Turks, in their exasperation that the United States has not turned over Mr. Gulen, have made this analogy: What if Turkey, in 2001, had harbored Osama bin Laden?

Given the widespread sentiment that Mr. Gulen was behind the coup, a failure to extradite him would probably provoke a popular backlash in Turkey against the United States, and would confirm for many that the Americans had conspired against Turkey.

“If they don’t give him back, that is the end of our relationship with America,” said Osman Arsan, a waiter in Istanbul. “They are backstabbing and insincere. They must show their true colors. If not, they should prepare themselves for the response of the Turkish people. We are all united for this cause. We will not forgive them.”

Turks have also been rankled by what they see as the preoccupation of the United States and Europe with Mr. Erdogan’s post-coup crackdown, rather than standing by Turkey for facing down the existential threat the coup represented.

The West has criticized the purges, in which thousands of soldiers have been arrested and tens of thousands of government employees dismissed from their jobs for supposed links to Mr. Gulen, as Mr. Erdogan has moved quickly against perceived enemies in the government.

But many of Mr. Erdogan’s traditional opponents — Kurds, secularists, nationalists — have long worried about the influence of Mr. Gulen’s loyalists inside the state, and are largely united in believing Mr. Gulen was behind the coup. They not only support the purges, but also assume that the United States is taking Mr. Gulen’s side.

Turkish leaders have been playing a double game with the notion of American involvement in the coup, sometimes encouraging the conspiracy theories publicly while privately assuring American officials that nothing has changed in the countries’ relationship.

Ibrahim Kalin, Mr.
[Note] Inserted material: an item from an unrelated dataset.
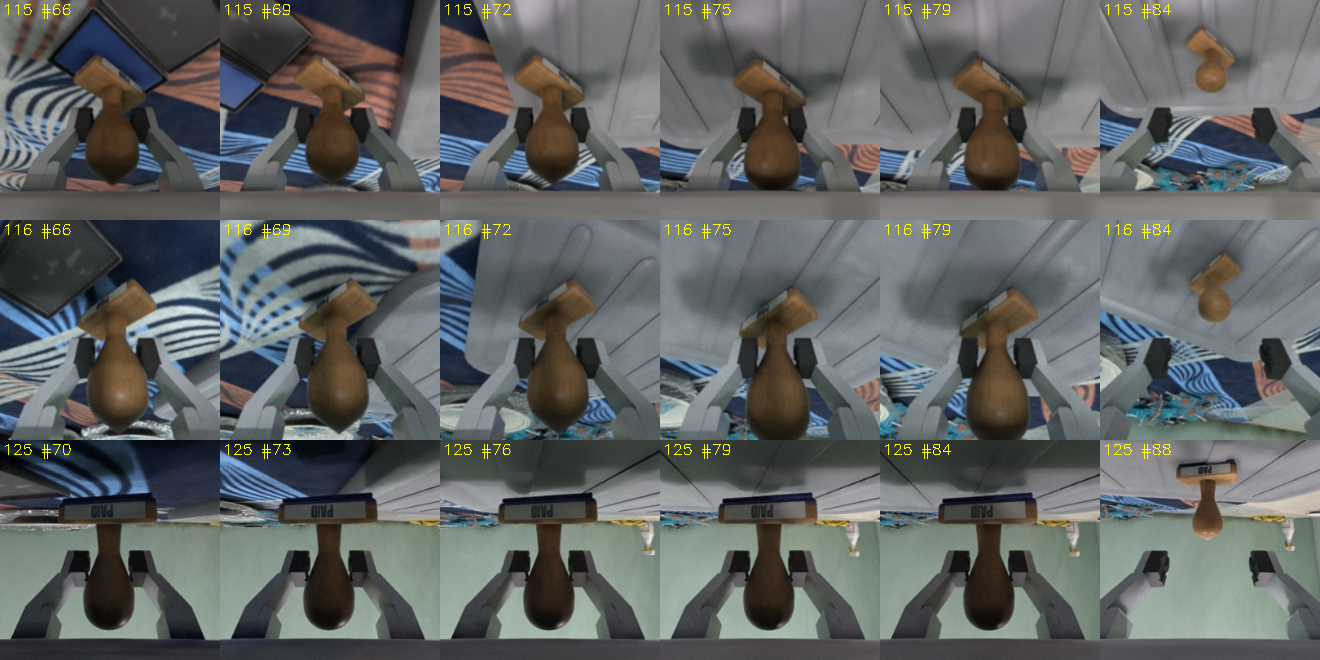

Erdogan’s spokesman, recently told reporters, “We don’t think that the U.S. has any involvement in the coup attempt.”

And this week, when Gen. Joseph F. Dunford Jr., the chairman of the Joint Chiefs of Staff, visited Ankara, the capital, Turkish officials assured him that their country was intent on maintaining a close relationship in the fight against the Islamic State.
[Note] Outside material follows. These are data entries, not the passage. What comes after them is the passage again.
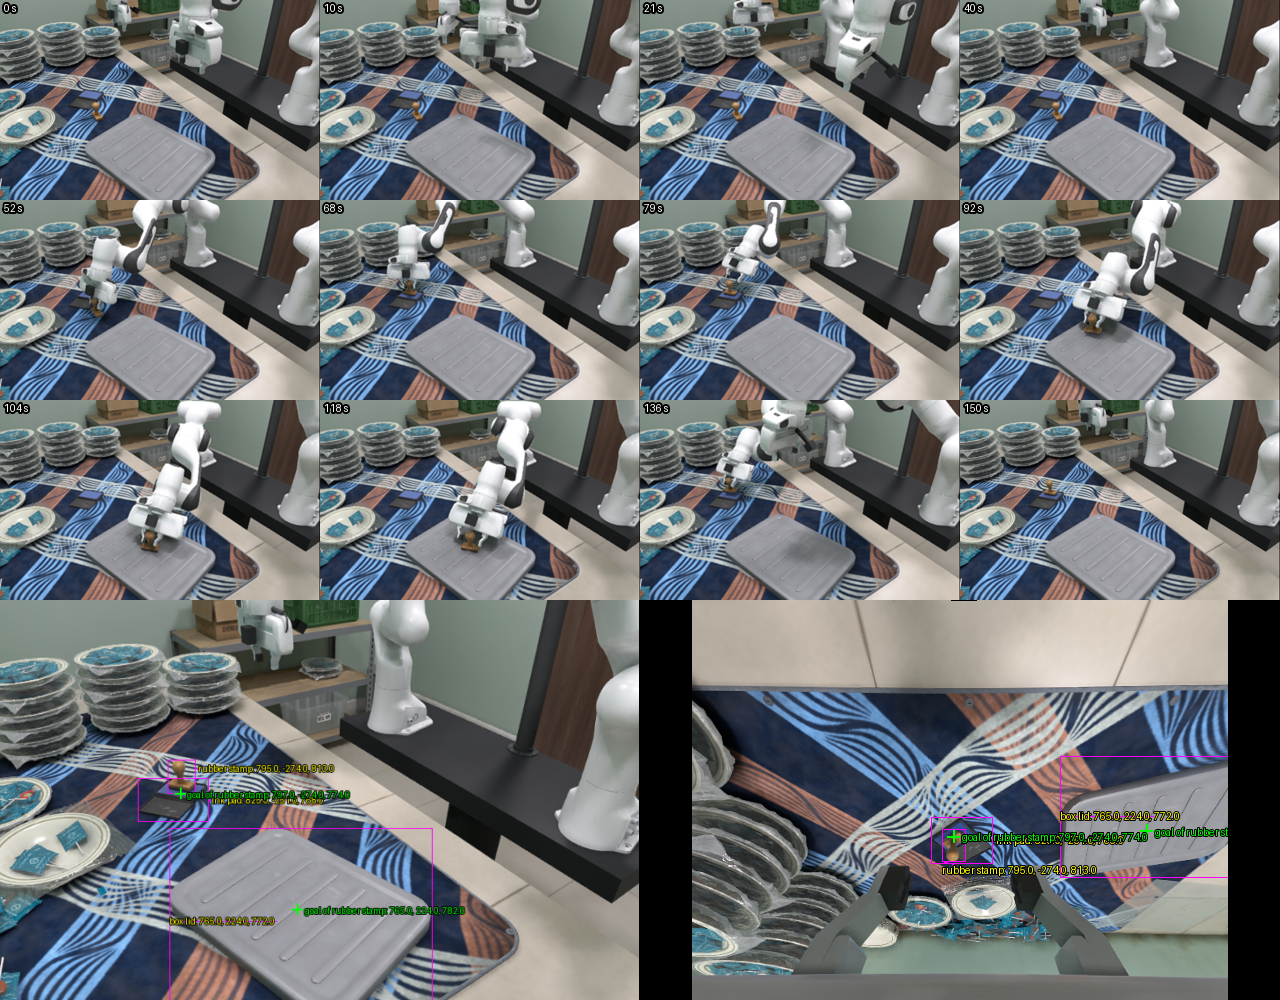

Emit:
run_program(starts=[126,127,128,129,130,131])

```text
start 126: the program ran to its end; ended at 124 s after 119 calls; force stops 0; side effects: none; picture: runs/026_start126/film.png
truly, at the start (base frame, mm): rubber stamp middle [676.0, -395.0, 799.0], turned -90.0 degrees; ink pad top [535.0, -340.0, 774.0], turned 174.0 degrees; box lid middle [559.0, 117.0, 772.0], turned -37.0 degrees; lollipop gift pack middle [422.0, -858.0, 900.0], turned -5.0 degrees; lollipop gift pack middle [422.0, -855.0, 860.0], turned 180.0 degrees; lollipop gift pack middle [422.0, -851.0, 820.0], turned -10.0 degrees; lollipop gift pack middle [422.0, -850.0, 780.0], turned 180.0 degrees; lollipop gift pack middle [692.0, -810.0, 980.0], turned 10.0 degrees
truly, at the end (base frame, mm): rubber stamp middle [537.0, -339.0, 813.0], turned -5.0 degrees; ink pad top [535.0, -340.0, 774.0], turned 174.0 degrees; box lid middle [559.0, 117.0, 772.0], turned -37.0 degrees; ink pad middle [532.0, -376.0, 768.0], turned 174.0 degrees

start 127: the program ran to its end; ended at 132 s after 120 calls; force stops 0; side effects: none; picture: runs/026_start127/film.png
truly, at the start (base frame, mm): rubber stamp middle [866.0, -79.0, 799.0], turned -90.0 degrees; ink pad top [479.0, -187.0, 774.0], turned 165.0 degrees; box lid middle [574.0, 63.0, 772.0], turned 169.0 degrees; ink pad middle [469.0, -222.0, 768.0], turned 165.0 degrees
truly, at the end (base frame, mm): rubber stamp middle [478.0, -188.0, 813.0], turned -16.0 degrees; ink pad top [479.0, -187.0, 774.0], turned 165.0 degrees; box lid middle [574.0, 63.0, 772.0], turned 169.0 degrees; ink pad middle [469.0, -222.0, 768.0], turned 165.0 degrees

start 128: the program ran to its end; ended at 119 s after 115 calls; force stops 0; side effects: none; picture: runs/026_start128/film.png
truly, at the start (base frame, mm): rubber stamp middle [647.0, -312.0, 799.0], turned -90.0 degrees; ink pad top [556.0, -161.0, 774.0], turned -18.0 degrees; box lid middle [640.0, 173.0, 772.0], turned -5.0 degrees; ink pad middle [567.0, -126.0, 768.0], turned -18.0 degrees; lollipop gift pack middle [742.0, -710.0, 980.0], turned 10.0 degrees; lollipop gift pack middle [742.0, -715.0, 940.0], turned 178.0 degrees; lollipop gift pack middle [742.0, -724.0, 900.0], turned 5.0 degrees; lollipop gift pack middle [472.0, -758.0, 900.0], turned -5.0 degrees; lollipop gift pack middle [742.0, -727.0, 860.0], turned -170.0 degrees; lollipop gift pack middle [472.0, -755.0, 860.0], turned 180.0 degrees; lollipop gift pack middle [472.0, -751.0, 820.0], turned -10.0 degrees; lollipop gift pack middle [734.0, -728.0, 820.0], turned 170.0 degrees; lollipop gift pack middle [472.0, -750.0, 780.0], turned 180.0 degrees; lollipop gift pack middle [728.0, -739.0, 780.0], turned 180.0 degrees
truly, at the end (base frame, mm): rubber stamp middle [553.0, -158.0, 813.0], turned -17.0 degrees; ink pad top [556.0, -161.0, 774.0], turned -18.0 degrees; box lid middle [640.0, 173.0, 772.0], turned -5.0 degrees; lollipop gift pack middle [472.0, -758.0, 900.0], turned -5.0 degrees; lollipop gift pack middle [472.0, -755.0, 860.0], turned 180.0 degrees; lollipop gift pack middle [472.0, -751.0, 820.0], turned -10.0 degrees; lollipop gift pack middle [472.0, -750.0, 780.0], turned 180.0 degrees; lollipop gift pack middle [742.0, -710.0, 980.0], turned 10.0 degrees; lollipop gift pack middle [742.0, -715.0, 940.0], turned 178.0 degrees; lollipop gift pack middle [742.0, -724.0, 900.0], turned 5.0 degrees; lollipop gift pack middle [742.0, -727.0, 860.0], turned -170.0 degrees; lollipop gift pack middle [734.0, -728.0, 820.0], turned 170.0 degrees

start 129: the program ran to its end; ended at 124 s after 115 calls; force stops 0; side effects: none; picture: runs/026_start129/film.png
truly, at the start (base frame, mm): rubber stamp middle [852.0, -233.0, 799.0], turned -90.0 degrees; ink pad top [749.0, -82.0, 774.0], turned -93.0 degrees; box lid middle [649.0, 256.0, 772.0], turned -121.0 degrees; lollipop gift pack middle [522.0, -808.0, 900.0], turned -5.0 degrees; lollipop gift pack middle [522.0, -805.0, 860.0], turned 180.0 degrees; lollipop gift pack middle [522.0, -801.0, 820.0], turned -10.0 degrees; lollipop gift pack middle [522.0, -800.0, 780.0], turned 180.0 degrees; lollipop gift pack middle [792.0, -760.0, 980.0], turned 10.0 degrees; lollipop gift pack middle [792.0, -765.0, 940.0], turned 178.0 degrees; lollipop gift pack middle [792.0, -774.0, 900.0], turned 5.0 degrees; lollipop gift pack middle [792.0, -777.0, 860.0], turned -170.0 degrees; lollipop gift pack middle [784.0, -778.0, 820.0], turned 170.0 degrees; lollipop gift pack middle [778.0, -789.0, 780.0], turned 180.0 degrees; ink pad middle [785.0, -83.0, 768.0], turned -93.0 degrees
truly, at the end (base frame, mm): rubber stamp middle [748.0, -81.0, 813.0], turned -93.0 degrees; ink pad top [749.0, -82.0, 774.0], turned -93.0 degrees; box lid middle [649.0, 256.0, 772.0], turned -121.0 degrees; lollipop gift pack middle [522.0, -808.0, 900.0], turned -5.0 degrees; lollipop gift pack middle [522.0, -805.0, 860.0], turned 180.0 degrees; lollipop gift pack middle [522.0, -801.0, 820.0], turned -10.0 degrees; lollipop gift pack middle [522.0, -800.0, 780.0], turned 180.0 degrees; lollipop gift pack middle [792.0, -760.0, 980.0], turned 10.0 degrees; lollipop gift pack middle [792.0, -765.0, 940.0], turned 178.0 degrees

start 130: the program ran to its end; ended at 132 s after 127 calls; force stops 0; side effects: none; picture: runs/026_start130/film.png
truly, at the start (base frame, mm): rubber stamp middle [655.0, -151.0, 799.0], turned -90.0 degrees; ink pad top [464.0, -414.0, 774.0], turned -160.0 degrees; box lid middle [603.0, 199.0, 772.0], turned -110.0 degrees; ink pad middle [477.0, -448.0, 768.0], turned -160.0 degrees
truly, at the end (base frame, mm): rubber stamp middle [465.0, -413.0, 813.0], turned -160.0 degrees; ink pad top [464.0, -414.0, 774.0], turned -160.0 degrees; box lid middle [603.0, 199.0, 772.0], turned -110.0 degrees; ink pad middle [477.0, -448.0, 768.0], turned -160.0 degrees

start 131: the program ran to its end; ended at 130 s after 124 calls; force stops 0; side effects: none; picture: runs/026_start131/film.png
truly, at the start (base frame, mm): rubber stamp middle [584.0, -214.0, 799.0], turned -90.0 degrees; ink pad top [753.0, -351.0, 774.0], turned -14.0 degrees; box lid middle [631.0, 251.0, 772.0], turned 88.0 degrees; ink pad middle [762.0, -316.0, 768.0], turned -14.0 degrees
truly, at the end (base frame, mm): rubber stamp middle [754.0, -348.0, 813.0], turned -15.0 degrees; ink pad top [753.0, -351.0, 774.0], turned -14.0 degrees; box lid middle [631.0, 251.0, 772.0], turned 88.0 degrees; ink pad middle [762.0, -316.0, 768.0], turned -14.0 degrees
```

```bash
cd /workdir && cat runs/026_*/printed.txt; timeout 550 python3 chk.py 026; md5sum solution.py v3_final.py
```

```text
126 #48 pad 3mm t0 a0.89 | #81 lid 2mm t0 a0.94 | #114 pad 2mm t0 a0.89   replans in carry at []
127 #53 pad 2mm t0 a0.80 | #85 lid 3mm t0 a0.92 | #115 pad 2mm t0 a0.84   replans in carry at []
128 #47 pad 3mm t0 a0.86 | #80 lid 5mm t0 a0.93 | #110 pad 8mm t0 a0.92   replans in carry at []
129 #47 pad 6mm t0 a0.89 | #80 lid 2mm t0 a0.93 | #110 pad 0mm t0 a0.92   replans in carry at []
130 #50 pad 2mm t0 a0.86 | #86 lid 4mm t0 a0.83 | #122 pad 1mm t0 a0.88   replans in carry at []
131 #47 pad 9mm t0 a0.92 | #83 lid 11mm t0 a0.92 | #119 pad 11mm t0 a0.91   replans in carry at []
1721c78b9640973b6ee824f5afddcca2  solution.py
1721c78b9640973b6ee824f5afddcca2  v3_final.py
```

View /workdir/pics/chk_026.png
Last week, an American general said he was concerned about the relationship with Turkey because several Turkish officers who had been interlocutors with the United States on counterterrorism issues had been arrested after being accused of taking part in the coup. Mr. Erdogan seized on these comments and lashed out at the United States.

“The U.S. general stands on the coup plotters’ side with his words,” he said. “He disclosed himself with his statements.”

Saying the comments amounted to standing beside the coup plotters, Mr. Erdogan also referred to Mr. Gulen, saying: “The coup plotter is in your country. You are nurturing him there. It’s out in the open.”